Resnick Center Partners with UN on Global Food Initiatives

June 12, 2019
Resnick Center executive director Michael Roberts (left) and UN FAO director-general José Graziano da Silva memorialize their partnership in Rome on June 10.
Resnick Center executive director Michael Roberts (left) and UN FAO director-general José Graziano da Silva memorialize their partnership in Rome on June 10.

The Resnick Center for Food Law and Policy at UCLA School of Law has entered into a partnership with the United Nations Food and Agriculture Organization (FAO) on a series of research and advisory initiatives to confront global food security, nutrition, safety and quality.
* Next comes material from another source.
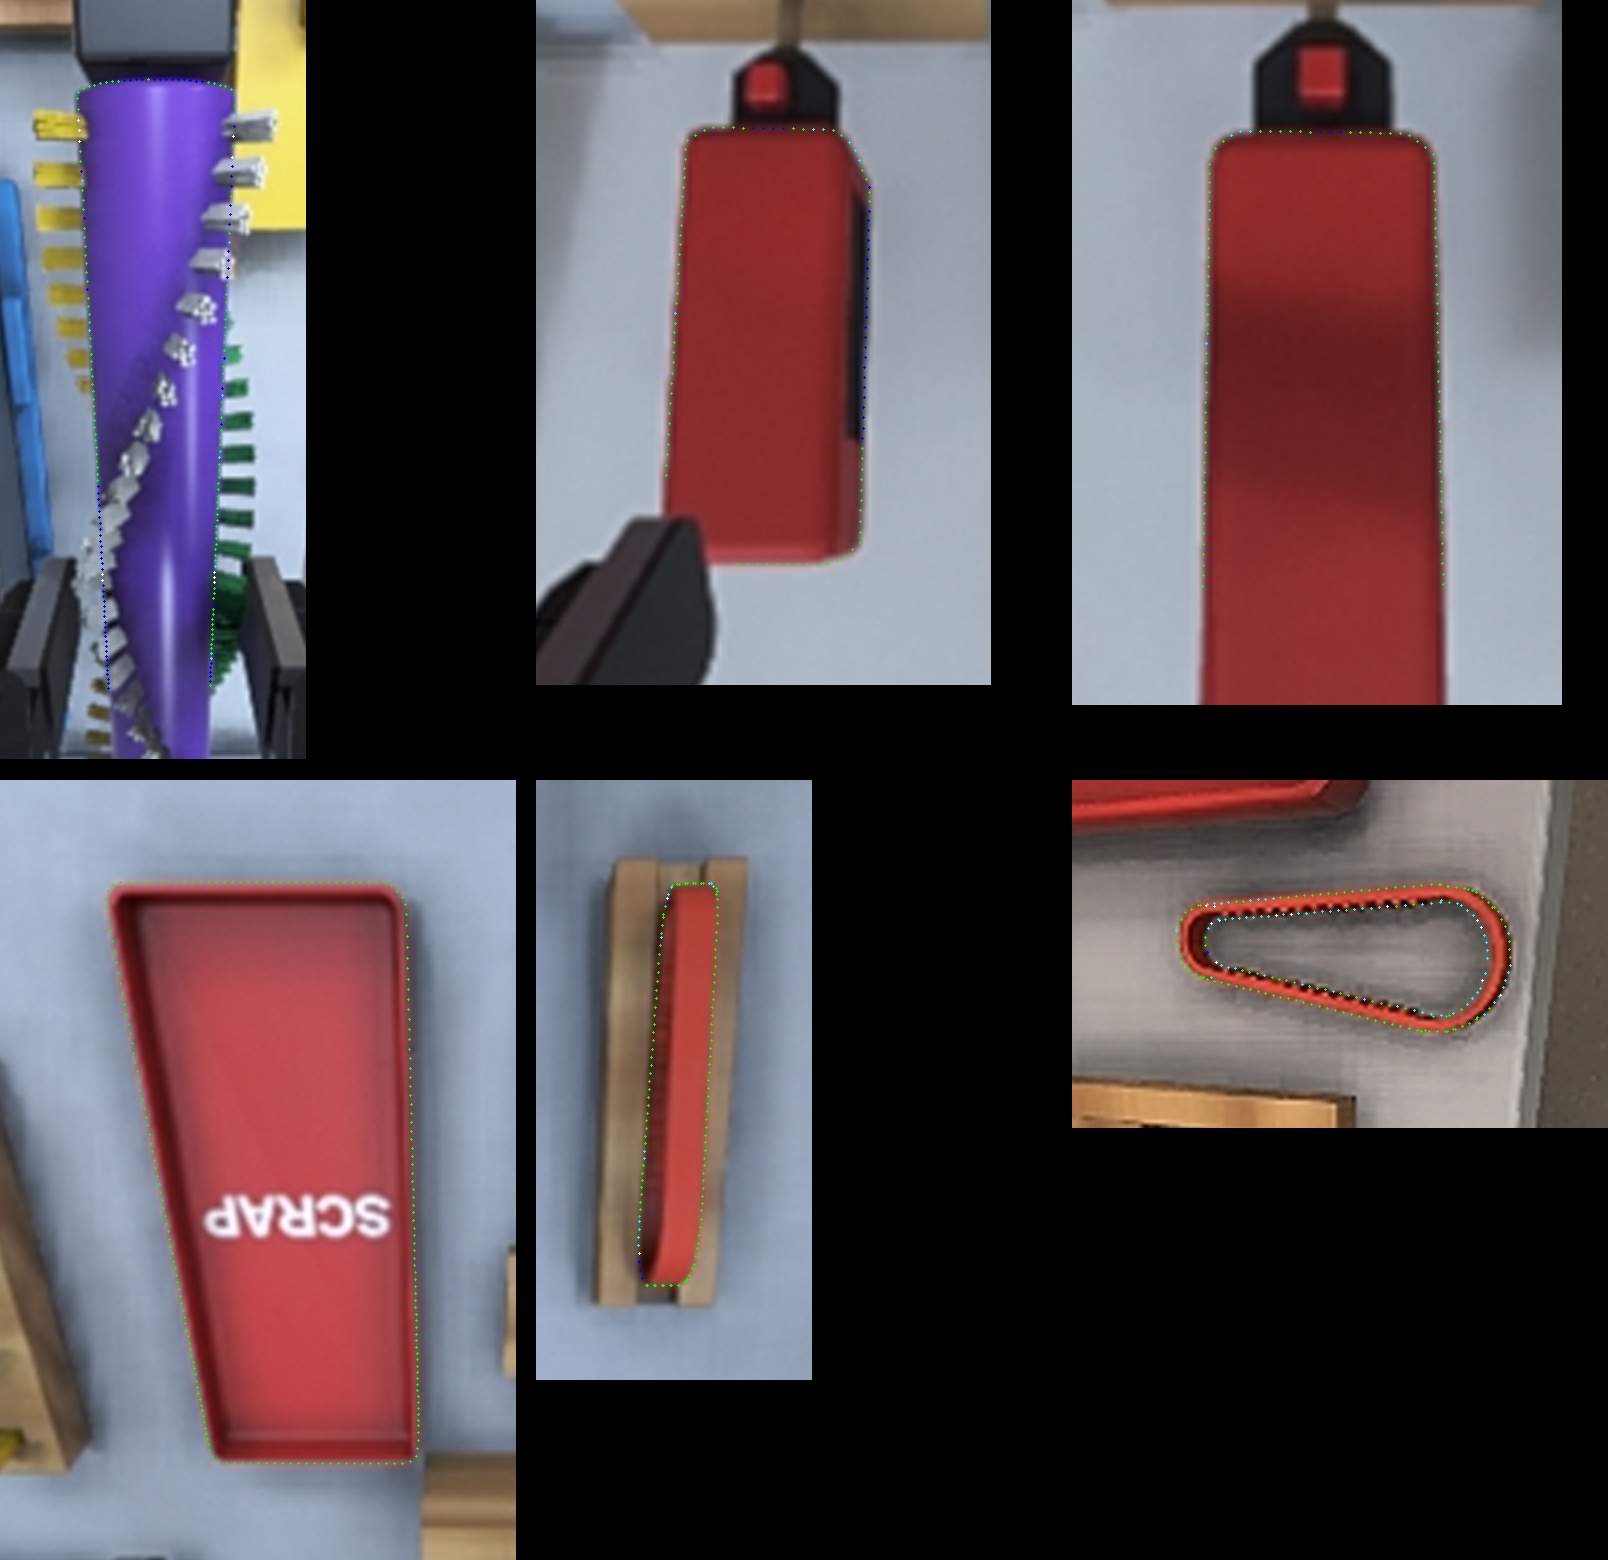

The parties signed a memorandum of understanding at an FAO event in Rome on June 10, where leaders in global food policy gathered for a series of talks on the future of food. Michael Roberts, executive director of the Resnick Center, attended and served as a featured participant in a roundtable discussion on academic perspectives of global nutrition policy.

The agreement establishes a working relationship between the Resnick Center and the UN, including an initial project involving food fraud that builds on recent research by UCLA Law scholars. Hilal Elver S.J.D. '09, who serves as the Resnick Center's global distinguished fellow and the UN's Special Rapporteur on the Right to Food, was instrumental in building the partnership between the center and the FAO.

“FAO is glad to partner with UCLA, one of the most prestigious academic institutions around the world,” FAO director-general José Graziano da Silva said in a statement. “Promoting healthy food systems has become a top priority [in] sustainable development, and this cannot be done with [inadequate] regulation. … UCLA law school expertise, in particular on food law, will surely contribute to address this key challenge.”

The collaboration continues the close relationship between the Resnick Center and the FAO. Graziano da Silva visited UCLA Law in February 2019, where he emphasized that simply providing food to hungry people around the world is not enough. Rather, he said, serving healthy food should be a paramount concern.

“We need to reposition our food systems from feeding people to nourishing people,” Graziano da Silva told an audience of UCLA Law students and professionals in the field. “Obesity and overweight are growing faster than hunger. It is an epidemic. The right to healthy food should be a key dimension for zero hunger and for the right to food itself.”